If there is an enduring shift toward work-from-home, then there will be an enduring geographic change in demand for street vendors: less in Midtown Manhattan, perhaps, but more in otherwise residential neighborhoods and suburban shopping-center parking lots. As we emphasized in our Pandemic Response Toolkit for local leaders, shelter-in-place orders and the shift to working from home has meant that every neighborhood is effectively mixed-use now. The clear answer for cities looking to get ahead of this trend is to let their regulations catch up to reality: allow versatility across the board in what kinds of low-impact, neighborhood-serving uses can be present.

This is especially true because the benefits go beyond just a place to grab a bite. In a 2019 Curbed piece, Alissa Walker describes how street vendors confer a public-safety benefit in addition to the obvious economic benefit. They not only provide eyes on the street, Walker writes, but "they do so in places chronically ignored by city planners." The watchful presence of a street merchant can be a great comfort to, for example, a woman waiting alone at a bus stop in the dark.

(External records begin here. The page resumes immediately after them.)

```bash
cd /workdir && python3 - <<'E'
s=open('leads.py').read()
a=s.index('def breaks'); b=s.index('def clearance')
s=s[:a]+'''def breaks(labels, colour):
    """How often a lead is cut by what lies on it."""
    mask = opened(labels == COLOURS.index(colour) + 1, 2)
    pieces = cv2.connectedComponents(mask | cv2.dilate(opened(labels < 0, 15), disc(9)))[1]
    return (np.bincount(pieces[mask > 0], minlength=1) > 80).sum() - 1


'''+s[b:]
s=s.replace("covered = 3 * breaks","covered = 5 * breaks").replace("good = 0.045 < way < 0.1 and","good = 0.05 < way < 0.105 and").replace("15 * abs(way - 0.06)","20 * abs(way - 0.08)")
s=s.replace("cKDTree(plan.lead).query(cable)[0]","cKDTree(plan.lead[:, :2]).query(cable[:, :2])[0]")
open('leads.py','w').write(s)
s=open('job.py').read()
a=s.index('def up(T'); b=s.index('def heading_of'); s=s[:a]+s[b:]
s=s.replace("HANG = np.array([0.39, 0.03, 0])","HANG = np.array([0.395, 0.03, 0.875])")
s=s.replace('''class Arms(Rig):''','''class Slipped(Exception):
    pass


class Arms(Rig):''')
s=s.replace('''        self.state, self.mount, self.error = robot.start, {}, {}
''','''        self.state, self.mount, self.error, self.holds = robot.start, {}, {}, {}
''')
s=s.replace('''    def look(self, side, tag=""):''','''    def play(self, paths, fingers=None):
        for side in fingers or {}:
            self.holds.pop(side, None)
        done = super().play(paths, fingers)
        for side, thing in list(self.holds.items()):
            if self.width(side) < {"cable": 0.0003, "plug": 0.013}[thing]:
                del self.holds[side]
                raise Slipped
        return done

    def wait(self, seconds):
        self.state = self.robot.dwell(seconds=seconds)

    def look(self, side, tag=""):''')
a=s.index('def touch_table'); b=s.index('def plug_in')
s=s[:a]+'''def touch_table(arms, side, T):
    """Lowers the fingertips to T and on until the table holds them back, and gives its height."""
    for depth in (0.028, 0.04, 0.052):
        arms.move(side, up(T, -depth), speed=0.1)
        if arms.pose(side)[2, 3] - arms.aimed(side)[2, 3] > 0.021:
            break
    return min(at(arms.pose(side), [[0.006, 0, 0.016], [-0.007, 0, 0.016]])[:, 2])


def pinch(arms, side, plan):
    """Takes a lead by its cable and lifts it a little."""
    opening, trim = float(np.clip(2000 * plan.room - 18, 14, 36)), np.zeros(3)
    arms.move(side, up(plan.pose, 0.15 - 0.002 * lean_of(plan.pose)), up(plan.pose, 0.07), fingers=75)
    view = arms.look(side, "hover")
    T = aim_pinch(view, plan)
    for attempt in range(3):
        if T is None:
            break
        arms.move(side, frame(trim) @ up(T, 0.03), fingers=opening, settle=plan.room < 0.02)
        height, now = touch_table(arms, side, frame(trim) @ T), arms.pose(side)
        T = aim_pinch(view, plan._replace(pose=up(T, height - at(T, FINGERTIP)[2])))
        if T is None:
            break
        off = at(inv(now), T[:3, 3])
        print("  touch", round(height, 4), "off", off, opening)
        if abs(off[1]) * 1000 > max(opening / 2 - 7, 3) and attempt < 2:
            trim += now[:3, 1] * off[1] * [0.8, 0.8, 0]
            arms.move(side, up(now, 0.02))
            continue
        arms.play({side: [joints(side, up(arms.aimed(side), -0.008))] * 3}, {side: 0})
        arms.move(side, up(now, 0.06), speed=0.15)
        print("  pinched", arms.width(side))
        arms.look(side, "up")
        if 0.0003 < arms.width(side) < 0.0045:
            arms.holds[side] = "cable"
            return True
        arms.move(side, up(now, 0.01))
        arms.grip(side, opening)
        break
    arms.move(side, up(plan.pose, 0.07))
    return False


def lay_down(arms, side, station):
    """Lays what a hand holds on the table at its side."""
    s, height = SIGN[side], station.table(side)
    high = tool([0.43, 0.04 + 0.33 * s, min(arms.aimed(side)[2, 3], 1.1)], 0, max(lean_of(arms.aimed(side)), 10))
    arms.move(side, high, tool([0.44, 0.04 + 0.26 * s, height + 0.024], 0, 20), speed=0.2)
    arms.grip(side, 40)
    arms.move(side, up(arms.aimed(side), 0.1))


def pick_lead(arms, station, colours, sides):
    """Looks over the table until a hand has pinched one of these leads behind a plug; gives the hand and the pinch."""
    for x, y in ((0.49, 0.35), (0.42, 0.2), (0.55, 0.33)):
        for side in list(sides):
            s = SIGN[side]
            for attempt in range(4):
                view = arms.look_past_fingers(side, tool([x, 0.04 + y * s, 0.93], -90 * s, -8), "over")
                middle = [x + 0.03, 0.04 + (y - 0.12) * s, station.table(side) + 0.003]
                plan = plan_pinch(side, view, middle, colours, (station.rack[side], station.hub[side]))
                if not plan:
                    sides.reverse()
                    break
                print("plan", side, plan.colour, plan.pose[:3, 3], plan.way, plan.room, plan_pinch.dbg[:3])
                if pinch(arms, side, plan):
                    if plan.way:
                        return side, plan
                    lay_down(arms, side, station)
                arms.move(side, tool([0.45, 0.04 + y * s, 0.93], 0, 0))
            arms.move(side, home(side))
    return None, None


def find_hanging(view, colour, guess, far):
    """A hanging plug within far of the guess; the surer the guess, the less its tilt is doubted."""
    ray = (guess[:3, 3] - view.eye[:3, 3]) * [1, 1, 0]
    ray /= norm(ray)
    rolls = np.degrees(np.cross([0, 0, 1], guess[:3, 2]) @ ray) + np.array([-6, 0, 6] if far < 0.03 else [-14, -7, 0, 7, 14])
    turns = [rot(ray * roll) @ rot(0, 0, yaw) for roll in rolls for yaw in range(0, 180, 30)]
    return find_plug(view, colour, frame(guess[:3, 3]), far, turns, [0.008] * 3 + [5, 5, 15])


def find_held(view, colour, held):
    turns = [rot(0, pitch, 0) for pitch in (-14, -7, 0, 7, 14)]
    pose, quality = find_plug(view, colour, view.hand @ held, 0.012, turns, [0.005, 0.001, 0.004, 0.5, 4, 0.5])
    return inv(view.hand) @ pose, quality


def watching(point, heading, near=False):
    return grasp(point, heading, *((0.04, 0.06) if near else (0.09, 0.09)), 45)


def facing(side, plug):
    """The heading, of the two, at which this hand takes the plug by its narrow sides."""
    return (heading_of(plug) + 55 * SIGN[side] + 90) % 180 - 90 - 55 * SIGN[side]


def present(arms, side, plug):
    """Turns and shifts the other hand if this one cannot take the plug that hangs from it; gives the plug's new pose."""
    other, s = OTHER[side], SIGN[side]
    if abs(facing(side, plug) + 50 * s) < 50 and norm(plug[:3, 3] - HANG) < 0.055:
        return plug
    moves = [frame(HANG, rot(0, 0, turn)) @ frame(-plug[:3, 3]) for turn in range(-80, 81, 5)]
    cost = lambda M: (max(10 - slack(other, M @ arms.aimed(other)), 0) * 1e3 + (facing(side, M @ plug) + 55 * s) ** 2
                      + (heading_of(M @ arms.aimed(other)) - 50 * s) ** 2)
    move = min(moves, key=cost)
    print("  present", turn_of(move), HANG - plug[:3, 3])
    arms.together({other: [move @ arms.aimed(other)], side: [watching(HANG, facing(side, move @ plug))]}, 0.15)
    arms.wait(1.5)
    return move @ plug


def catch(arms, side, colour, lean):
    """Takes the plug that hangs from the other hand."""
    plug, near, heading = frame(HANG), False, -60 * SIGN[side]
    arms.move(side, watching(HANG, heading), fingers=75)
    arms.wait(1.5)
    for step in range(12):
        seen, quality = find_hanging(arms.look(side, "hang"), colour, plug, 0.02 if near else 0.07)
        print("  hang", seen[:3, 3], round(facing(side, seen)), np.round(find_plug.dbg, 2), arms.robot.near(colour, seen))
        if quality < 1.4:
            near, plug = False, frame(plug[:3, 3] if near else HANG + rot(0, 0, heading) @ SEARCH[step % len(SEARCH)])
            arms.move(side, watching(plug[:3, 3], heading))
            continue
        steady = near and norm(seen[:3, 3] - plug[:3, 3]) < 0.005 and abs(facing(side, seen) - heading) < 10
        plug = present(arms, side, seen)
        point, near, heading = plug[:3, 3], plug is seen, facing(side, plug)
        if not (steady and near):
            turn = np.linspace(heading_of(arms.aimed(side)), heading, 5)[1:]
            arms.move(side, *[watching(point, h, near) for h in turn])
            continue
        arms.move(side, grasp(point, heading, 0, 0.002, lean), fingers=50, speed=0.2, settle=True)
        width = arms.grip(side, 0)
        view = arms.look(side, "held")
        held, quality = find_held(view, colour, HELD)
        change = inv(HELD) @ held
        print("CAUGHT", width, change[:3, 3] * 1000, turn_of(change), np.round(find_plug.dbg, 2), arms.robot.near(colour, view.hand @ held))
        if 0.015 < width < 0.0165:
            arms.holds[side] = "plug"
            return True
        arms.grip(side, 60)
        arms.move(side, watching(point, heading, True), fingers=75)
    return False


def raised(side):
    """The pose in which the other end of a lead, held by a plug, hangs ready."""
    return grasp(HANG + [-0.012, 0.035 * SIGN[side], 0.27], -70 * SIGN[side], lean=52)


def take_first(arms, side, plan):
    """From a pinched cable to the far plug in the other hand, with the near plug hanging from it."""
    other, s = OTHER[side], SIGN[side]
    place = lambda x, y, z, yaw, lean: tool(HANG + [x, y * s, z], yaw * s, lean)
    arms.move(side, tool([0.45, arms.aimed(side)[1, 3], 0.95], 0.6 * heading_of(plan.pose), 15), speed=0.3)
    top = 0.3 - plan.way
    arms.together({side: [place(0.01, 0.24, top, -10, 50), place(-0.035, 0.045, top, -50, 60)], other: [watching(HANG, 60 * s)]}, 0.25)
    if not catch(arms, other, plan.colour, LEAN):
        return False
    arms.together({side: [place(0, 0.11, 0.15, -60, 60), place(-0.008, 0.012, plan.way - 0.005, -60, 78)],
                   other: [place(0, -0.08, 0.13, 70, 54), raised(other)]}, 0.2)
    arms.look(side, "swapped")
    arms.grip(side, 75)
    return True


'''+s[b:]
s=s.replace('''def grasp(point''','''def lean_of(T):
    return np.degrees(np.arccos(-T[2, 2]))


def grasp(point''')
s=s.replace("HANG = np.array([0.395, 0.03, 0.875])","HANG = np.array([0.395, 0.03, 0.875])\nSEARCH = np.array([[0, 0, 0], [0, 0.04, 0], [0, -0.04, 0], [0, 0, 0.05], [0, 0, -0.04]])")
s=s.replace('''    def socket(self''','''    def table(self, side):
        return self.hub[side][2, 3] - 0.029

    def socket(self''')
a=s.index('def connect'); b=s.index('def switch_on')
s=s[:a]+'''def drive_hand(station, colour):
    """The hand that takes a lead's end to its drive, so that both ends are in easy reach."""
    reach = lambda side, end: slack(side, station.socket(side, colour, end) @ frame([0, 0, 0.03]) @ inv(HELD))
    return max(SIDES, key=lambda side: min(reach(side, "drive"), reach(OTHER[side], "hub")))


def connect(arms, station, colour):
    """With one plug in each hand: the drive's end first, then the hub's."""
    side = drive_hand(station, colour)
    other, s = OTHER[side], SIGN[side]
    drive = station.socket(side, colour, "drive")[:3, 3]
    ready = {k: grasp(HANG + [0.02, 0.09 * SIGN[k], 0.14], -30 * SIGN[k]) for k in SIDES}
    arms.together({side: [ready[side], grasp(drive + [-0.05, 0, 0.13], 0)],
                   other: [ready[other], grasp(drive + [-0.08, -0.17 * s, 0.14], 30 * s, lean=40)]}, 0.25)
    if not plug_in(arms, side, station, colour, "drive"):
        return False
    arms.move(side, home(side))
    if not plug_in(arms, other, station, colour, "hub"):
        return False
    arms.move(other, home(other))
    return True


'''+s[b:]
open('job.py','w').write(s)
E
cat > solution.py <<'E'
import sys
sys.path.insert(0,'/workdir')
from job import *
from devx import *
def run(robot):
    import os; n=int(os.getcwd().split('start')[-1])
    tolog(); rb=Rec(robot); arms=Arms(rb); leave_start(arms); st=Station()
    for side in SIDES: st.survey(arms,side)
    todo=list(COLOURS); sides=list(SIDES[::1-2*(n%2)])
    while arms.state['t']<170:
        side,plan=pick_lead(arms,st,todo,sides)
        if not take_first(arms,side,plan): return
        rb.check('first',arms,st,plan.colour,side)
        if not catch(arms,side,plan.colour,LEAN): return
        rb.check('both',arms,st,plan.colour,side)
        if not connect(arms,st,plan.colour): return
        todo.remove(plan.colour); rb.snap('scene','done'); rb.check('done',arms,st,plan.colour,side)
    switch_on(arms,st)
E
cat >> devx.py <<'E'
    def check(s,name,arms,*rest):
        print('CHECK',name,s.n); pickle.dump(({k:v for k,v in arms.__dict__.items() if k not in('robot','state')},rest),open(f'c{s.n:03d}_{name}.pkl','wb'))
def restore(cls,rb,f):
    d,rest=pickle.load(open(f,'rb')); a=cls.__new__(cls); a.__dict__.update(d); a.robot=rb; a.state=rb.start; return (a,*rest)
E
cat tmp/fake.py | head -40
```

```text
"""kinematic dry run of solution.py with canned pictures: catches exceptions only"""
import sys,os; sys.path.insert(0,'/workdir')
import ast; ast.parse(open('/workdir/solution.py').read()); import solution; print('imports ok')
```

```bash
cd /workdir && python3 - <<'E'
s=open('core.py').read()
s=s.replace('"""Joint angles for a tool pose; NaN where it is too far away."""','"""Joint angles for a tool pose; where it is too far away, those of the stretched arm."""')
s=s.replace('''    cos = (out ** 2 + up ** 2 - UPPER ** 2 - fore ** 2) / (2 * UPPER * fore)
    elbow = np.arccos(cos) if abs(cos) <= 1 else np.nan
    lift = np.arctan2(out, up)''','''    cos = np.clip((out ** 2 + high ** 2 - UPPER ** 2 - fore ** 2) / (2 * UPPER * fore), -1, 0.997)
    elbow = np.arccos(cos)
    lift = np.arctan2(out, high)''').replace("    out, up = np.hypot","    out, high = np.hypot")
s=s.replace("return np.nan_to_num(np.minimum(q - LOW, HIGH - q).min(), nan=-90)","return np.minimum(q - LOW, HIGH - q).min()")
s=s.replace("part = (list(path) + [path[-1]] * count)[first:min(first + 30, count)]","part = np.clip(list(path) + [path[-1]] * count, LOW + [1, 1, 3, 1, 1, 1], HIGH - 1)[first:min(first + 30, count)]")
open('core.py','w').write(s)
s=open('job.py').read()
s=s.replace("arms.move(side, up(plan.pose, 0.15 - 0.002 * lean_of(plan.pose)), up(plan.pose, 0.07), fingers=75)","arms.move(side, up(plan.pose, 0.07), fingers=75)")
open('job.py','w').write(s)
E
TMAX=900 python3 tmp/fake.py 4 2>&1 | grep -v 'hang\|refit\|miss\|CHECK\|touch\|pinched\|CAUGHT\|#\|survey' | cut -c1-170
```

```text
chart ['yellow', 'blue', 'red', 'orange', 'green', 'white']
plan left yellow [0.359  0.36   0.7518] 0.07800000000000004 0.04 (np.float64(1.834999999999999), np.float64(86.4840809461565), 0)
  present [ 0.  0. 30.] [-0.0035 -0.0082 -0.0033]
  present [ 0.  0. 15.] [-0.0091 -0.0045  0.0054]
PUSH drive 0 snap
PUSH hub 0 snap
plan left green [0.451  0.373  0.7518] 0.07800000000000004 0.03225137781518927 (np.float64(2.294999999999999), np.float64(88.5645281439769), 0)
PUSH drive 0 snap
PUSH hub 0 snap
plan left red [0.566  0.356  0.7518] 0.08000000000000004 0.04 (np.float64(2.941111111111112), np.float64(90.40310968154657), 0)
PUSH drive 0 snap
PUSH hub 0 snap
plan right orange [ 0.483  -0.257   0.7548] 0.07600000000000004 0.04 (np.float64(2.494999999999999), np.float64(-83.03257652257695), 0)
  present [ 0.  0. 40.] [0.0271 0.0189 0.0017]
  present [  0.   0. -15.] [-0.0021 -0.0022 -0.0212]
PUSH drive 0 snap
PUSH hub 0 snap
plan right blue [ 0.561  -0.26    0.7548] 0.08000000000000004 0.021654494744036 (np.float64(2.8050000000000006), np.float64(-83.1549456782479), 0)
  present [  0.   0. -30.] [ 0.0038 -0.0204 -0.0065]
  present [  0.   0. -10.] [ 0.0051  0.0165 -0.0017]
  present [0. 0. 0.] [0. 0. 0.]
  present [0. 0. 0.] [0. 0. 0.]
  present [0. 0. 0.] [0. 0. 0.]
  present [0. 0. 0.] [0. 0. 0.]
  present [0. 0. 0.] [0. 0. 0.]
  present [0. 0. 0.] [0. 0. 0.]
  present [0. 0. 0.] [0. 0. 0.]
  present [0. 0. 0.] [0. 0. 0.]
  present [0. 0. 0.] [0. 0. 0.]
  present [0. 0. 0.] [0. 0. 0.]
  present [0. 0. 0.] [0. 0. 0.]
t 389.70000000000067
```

Street food is the kind of use that can quickly reclaim places that are abandoned for whatever reason—as many retail spaces may well be in the wake of this pandemic—and give some life back to them. After a volcanic eruption, grasses and lichens are the first to move into the scorched area, because they demand very little compared to a full-fledged tree or shrub. Let's let street vendors, the bottom of the economic chain of succession, be the same way: where we have vacancies creating scars on the urban landscape, invite in those entrepreneurs who can fill the void. 

North Americans are quicker than most of the world to hit the limits of our comfort with that kind of messy, almost ecological succession, which requires that we let go of many of our impulses to control who gets to use public space and how. We have long been taught to prize order and predictability even at the expense of spontaneity, fluidity, and the organic development of great places. Order is a luxury of the (superficially) rich. We should learn to tolerate a little more chaotic but smart, and street vendors are a part of that.

In a time when headlines are of supply chains failing, chickens being euthanized by the tens of thousands, chains defaulting on their rent and pulling out of some of the most valuable real estate in the world, maybe it’s time to look to the other end of the spectrum for the future. The smallest of small businesses are that end. Those of us who want to build resilient places can focus our energies on making it easier for people who want to start with nothing and earn their way to a little bit of something.